Die Aktion „Blogger schenken Lesefreude” ist abgeschlossen, zwanzig Menschen interessierten sich für „Das Buch des Vaters“. Um es zu gewinnen, haben sie ihr momentanes Lieblingsbuch genannt, was einigen nicht leicht fiel. Es ist ja auch schwierig, sich festzulegen, wenn es so viele gute und unterschiedliche Bücher gibt. Das Spektrum der genannten Titel ist dementsprechend weit:

    • „Das alte Jahrhundert“, Peter Kurzeck
    • „Der Meister und Margarita“, Michail Bulgakow
    • „Zwei an einem Tag“, David Nicholls
    • „Vom Leben und Schreiben“, Stephen King
    • „Die Kunst des Feldspiels“, Chad Harbach
    • „Jeden Tag, jede Stunde“, Nataša Dragnić
    • „Open City“, Teju Cole
    • „Die Stadt der träumenden Bücher“, Walter Moers
    • „Rückkehr nach Somerton Court“, Leila Rasheed
    • „Games Of Thrones“-Reihe, George R. R. Martin
    • Gerade bin ich ganz in „Educating Rita“ vertieft, aber meine liebsten Bücher sind von Diana Gabaldon
    • „Arbeit und Struktur“, Wolfgang Herrndorf
    • „Sehnsucht nach Mill River“, Darcie Chan
    • „Tintenherz“, Cornelia Funke
    • „1Q84“, Haruki Murakami
    • „In meinem Himmel“, Alice Sebold
    • „Das große Los“, Meike Winnemuth
    • „Der Name des Windes“, Patrick Rothfuss

Einige Titel habe ich bereits gelesen, aber viele der Lieblingsbücher kenne ich noch nicht. Eine schöne Gelegenheit, das nachzuholen.

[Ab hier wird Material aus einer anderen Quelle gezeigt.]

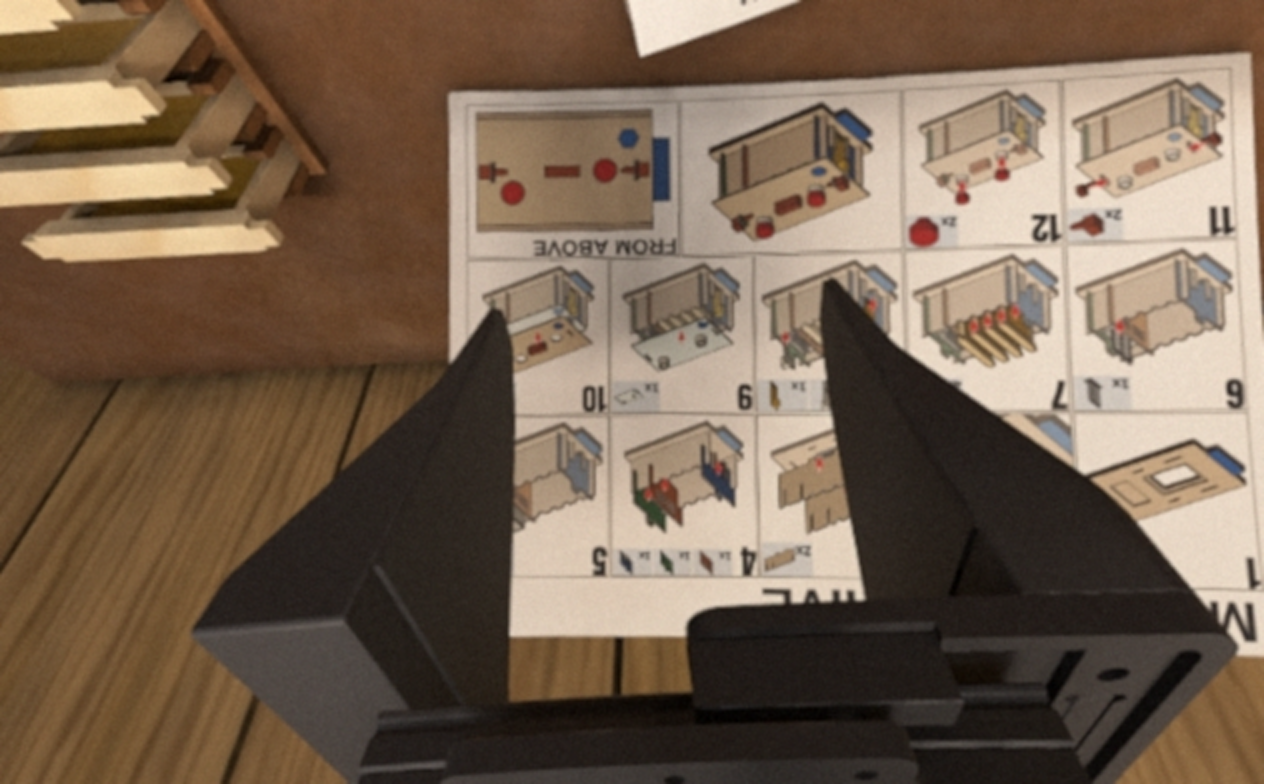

Vor lauter Freude über die vielen Buchtipps soll aber die Verlosung nicht vergessen werden. Wer bis gestern kommentiert hat, durfte teilnehmen. Damit es fair und anonym zugeht, habe ich nicht die Namen auf die Loszettel geschrieben, sondern die Uhrzeiten, an denen die jeweiligen Kommentare gepostet wurden: 20:44 Uhr hat das Rennen gemacht.
Freuen darf sich Steffen von Kunst Blog Buch – herzlichen Glückwunsch. „Das Buch des Vaters“ geht bald auf die Reise.